Airing for 10 years between 1988 and 1998, Murphy Brown was a politically minded sitcom centered on its eponymous leading lady, an investigative journalist for a fictional CBS news program in Washington, D.C. Murphy was a revolutionary character for many reasons—she was a gives-no-fucks alpha female in the TV industry, so tough that not a single assistant survived more than one episode. She was a 40-something woman with naturally grey hair portrayed as sexy. She had love interests, but never a husband. She was a recovering alcoholic who openly struggled with sobriety. And she became a single-mother-by-choice, a story arc that enraged then-Vice President Dan Quayle so much that he issued a public statement about it, saying the show was “mocking the importance of fathers.” When Bergen won her third Emmy for the role the next year, she thanked him.
What came next was the brilliance of English’s writing and Bergen’s delivery. In the 1992-93 season premiere, Murphy addressed Quayle’s attack on her morality in a special episode of her news program, FYI, by celebrating an array of diverse American families—single parents, mixed-race families, same-sex families, adopted families, blended families—with a definition of what they are: “What really defines a family is commitment, caring, and love.” But first, Murphy delivered one of the best narratives of the series’ run—a commentary on the hypocrisy of the Reagan/Bush administrations couched in a retort to Quayle:
“These are difficult times for our country and in searching for the causes of our social ills, we could blame the media, the Congress, or an administration that’s been in power for 12 years. Or we could blame me.”

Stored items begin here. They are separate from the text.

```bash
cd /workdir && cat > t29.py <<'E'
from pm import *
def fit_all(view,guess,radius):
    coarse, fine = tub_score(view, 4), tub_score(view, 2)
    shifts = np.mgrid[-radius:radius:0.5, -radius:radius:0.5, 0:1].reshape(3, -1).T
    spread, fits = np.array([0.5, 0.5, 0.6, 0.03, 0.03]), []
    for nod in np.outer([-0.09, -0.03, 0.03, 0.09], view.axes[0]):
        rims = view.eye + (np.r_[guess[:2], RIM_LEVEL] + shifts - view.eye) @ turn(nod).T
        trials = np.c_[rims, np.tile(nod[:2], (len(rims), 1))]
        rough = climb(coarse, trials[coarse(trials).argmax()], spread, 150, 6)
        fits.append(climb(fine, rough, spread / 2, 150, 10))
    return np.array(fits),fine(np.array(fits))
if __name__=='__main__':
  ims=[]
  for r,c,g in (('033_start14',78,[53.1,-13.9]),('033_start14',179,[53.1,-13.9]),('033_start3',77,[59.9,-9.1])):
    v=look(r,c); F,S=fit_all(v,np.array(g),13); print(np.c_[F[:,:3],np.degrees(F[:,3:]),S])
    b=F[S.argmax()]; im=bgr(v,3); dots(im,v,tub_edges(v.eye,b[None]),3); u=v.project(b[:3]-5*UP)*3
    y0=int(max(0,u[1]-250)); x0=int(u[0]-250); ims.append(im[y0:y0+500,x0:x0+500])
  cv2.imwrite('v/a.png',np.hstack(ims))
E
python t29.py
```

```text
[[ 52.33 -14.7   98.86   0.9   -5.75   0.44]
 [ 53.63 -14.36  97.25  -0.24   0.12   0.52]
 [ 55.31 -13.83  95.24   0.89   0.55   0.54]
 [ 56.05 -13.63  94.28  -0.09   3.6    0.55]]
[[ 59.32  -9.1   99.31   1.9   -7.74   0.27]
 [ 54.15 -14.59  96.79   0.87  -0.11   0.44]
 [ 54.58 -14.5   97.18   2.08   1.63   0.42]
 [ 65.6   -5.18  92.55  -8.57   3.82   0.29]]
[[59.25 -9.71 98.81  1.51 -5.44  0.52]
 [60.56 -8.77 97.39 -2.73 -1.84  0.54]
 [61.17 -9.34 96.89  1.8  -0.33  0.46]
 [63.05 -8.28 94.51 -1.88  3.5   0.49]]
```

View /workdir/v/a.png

Imagine what Mike “societal collapse will be brought on by same-sex marriage” Pence might think about a modern Murphy Brown. He makes Quayle appear as conservative as Bernie Sanders by comparison. Envision the tantrum Trump will throw if a fictional female journalist calls him out and he can’t sick an angry mob of his supporters on her? This is exactly the reason Murphy Brown belongs back on the air. We need sharp, witty writers like English, and veterans like Bergen—and particularly these women who worked on one of the most salient political shows in TV history during three presidential administrations—to take on our current state of disunion.

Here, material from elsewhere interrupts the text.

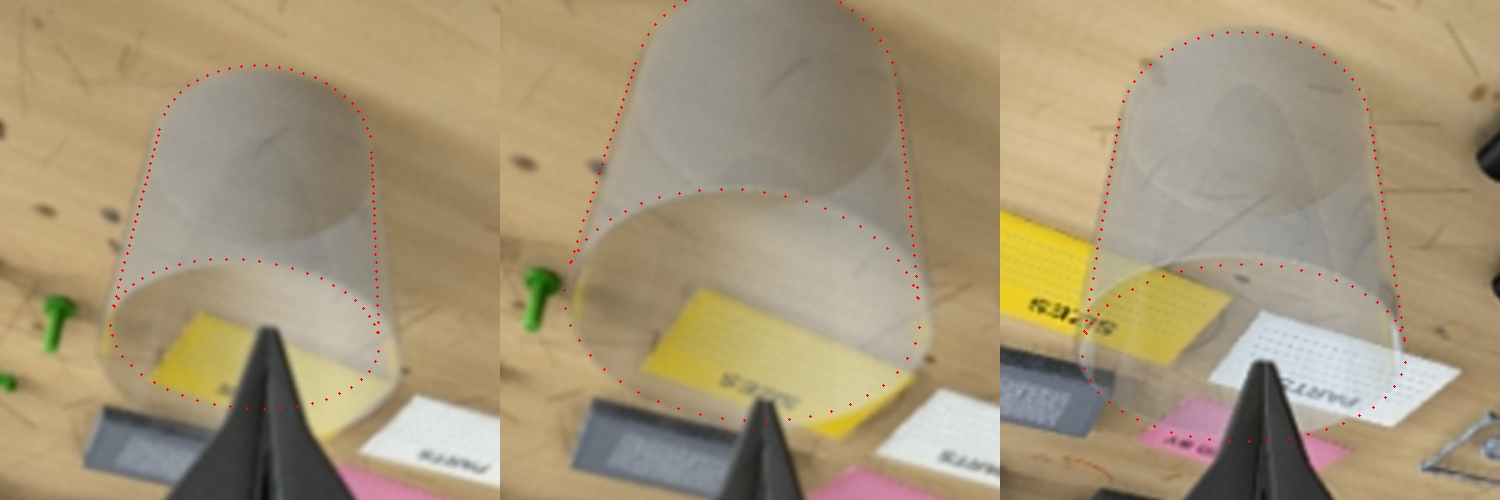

Looking back at it now, I’m nostalgic for the original show, not just for Bergen’s impressive ’80s feathered hair and the novelty of watching then-unknown, now-famous actors rotating through Brown’s assistant desk. It makes me yearn for a time when news was honest, journalists were distinguished, and the industry didn’t tolerate bullying megalomaniacs for the sake of ratings. The closest thing we have to the transparent, inclusive reporting showcased on Murphy Brown 30 years ago is Full Frontal with Samantha Bee and Last Week Tonight with John Oliver, actual “fake” news programs with more guts to call out political, social, environmental, and economic injustice than most media outlets. And perhaps that’s by design. If you sneak political commentary into a joke, you’ll get a laugh, but you can also teach a lesson.

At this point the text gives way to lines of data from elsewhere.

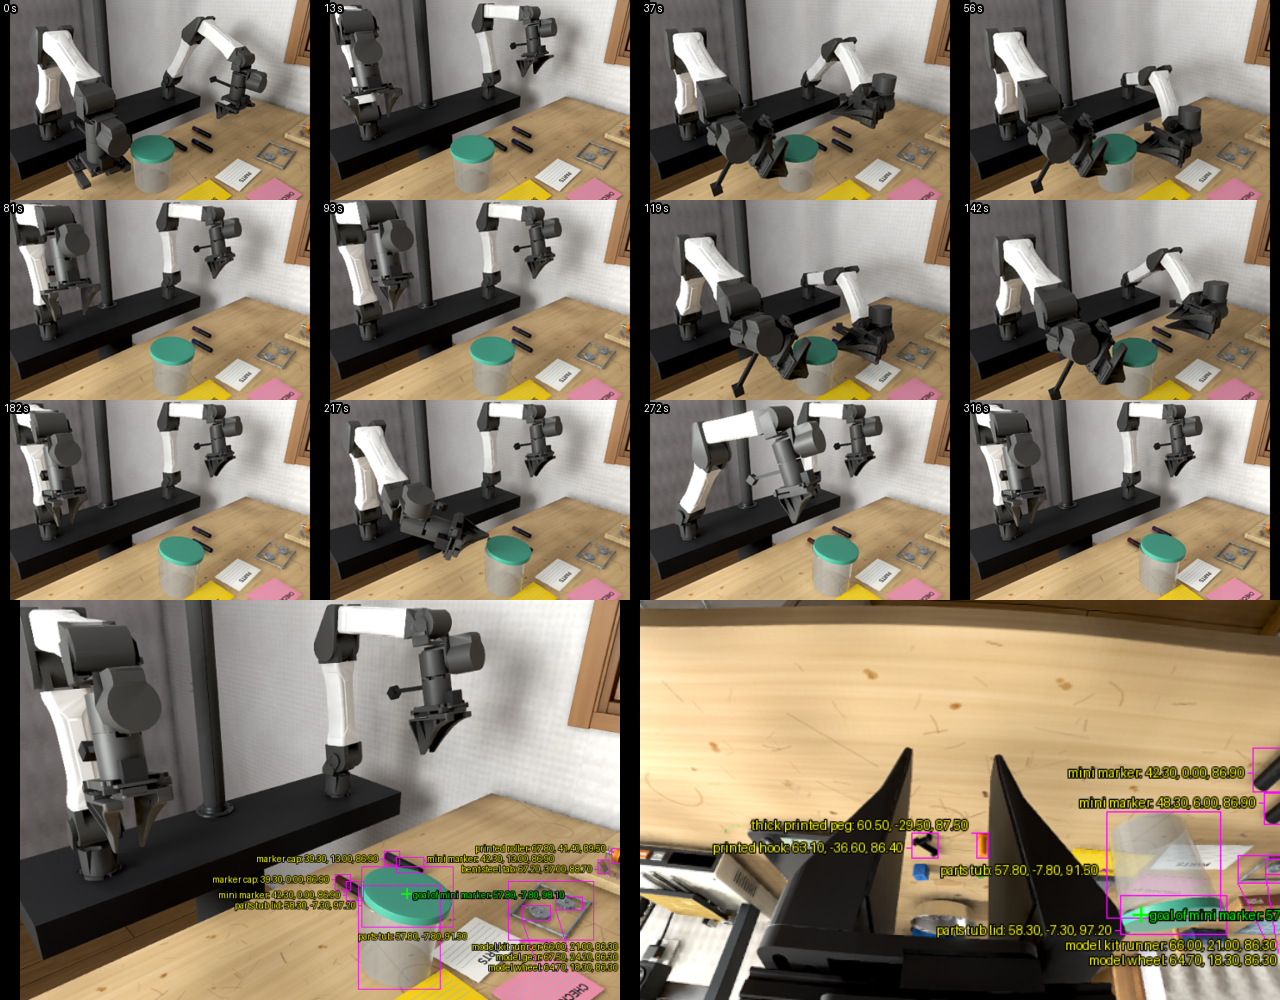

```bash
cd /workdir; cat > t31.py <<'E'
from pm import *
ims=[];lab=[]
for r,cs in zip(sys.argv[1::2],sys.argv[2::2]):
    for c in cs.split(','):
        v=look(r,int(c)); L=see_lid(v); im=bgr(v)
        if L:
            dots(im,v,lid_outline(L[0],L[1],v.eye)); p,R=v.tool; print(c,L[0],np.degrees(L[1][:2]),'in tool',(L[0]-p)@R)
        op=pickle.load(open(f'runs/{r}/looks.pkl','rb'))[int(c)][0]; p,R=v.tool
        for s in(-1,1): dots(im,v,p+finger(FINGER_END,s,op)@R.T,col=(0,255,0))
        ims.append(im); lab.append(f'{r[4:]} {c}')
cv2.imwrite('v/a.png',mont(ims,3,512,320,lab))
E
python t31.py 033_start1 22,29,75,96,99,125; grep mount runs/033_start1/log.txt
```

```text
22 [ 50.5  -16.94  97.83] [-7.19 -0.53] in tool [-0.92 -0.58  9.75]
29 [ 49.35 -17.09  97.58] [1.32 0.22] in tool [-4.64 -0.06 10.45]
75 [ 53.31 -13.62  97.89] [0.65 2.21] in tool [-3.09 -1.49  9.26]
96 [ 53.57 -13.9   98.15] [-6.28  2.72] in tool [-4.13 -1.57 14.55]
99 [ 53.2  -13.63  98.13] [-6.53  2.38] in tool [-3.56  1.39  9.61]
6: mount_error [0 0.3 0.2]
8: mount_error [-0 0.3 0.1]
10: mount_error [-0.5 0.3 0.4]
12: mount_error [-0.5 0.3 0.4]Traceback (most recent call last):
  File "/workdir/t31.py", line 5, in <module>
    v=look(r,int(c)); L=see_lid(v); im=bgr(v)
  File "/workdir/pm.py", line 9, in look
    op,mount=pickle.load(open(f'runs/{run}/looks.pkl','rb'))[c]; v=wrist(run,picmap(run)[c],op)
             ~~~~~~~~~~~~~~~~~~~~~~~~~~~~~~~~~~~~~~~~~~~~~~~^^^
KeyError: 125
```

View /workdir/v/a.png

The new Murphy Brown will be set in a modern newsroom, complete with contraptions 1980s Murphy would have no idea what to make of—floor-to-ceiling holoscreens, 22-year-old social media directors, an HR department. And while Murphy the character may feel out of place at first, the show itself will instantly resonate with America today. And if they can pull it off, it may just help us through the next three years.